Over the weekend, my girlfriend and I visited CP Pinball in Roxana, Illinois. It was our second time there in three months and the deal is simply amazing. For $20 you get UNLIMITED PLAY for FOUR HOURS! Where was this when I was age 10?
Pinball used to be something I excelled at. Like, watching me play was described as “art” by my first girlfriend. I could set a high score on almost any machine, call my shots as I was playing, and it had been a long time since I felt that level of “one with the machine” that I used to feel so often in person. Simulated pinball is nice, but it’s just not the same.
One of the machines that I really wanted to do well at was the Indianapolis 500 pinball table. It makes sense, right? Anyway, my girlfriend and I went to it after the man that had been there an hour and seemed to have some good score scoring around 300-500million. Replay, not that it was needed, was 200million.
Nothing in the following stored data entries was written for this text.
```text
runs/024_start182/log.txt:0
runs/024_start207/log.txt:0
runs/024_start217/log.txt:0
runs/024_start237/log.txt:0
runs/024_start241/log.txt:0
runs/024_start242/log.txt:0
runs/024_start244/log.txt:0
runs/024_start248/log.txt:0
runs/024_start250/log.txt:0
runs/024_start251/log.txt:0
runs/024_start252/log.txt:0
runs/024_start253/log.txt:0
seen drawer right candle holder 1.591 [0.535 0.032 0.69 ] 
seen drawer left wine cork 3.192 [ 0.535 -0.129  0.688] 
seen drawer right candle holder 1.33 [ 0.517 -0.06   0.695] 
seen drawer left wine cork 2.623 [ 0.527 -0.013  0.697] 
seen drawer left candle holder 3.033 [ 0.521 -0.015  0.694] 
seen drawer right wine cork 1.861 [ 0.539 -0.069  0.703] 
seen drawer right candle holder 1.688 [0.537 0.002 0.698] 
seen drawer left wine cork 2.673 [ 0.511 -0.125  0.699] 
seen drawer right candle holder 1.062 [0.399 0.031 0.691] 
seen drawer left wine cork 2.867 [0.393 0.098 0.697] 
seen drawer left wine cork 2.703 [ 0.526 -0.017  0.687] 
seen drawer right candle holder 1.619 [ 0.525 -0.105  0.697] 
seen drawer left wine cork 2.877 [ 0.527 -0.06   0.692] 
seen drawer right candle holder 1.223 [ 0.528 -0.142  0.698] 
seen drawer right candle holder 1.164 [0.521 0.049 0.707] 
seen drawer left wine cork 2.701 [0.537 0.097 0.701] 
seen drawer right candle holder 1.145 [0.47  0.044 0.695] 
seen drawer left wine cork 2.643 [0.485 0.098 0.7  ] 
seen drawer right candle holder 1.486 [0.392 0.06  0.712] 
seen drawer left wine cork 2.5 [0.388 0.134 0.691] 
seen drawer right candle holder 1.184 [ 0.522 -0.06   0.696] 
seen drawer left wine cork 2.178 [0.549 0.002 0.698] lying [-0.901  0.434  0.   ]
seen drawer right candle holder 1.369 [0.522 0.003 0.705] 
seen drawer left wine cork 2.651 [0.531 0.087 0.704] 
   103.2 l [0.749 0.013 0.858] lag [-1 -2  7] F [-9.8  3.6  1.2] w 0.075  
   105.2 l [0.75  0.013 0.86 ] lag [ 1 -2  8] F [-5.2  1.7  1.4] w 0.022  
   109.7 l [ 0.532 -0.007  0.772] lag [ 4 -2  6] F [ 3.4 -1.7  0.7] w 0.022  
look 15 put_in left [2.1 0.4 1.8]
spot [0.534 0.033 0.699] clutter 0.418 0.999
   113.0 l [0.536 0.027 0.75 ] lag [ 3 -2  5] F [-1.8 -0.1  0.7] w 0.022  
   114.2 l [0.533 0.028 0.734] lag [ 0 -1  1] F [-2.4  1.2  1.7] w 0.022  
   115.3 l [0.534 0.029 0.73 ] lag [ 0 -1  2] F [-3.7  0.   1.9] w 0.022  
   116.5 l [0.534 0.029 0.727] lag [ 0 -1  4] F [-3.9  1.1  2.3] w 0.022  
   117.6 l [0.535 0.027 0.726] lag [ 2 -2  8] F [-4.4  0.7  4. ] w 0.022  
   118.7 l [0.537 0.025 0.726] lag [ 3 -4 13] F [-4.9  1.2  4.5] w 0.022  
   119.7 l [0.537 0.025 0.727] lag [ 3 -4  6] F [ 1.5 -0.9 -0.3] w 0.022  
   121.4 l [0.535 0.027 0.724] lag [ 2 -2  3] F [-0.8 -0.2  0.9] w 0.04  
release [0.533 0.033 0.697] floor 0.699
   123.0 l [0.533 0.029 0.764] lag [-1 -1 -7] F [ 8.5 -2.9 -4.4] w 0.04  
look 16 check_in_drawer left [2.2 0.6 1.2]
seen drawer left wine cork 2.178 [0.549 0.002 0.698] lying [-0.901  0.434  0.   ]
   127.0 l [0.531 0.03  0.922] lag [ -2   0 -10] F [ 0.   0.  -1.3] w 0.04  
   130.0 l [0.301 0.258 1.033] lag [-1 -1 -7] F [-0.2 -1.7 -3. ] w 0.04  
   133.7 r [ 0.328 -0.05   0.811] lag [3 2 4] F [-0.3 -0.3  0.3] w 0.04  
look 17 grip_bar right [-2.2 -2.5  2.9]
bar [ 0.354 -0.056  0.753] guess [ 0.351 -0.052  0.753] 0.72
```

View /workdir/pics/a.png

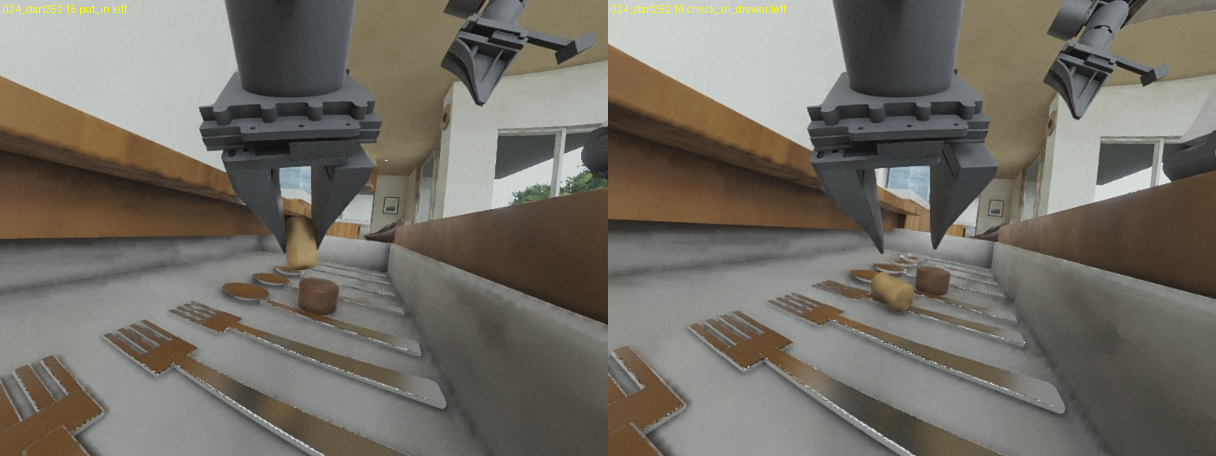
The first game my girlfriend won! I don’t think she’s played extensively, but they’re certainly a foundation of skills and reflexes there. The second game I started getting my timing down, and by game three my girlfriend wanted to move on but I was starting to feel a connection, a zen-like experience where there is no thought on what’s about to happen. Timing becomes perfect, and it becomes easy to hit every target at will. Call it the zone, call it anything, for me it’s sheer bliss and as my girlfriend played the machine beside me I said, “I think I can set the high score.” It was at 1.3billion and I had yet to score half of that. I knew this feeling, and that record was going down.
I don’t think I’ve conveyed in all my writings just how competitive I am. It’s tapered down a little bit as I used to have to win at everything, but now I only expect myself to do as good as my skills allow. This means that, if I know I’m capable of the best, I expect it. All the previous hours at CP Pinball had been leisure, but now the competitive juices were flowing and nothing but that high score would be satisfactory.
The first ball of the game lasted 20 minutes. It was a journey to the top and while the points were coming in bunches and I played in an autopilot state that is impossible to explain, I had thoughts of all the pinball games I’ve had before. I thought back to the fact it was pinball in a news article that my dad read that helped him realize I was on the autism spectrum, and I laughed as I trapped a ball with the flipper to slow the game down. My dad used to always tell me to do that but of course I knew better… for some reason I got better when j listened… only took a decade from the first time he told me.
Ball two came, and the by the end of that ball’s bonus I had eclipsed the high score. There would be no sweating it out on needing one shot to get a multiball while having no safety net. I had done it. High score at a place that a lot of professionals play at.
I had forgotten the feel of having a goal and crushing it. I forgot about the clarity that comes within achieving subconscious awesomeness. This is something quite simply is a “if you know you know” because how can I explain time slowing down, and the noise of the environment ceasing, and that all the sensory challenges I have turning I to an unfair advantage as the ball becomes a tool of my brain to move at its will?
I’m sure Kristen and I will be back. In a way I hope someone out there beats my record because I know I have more left. 1.6billion was my final score, but 3 billion? That’ll be easy!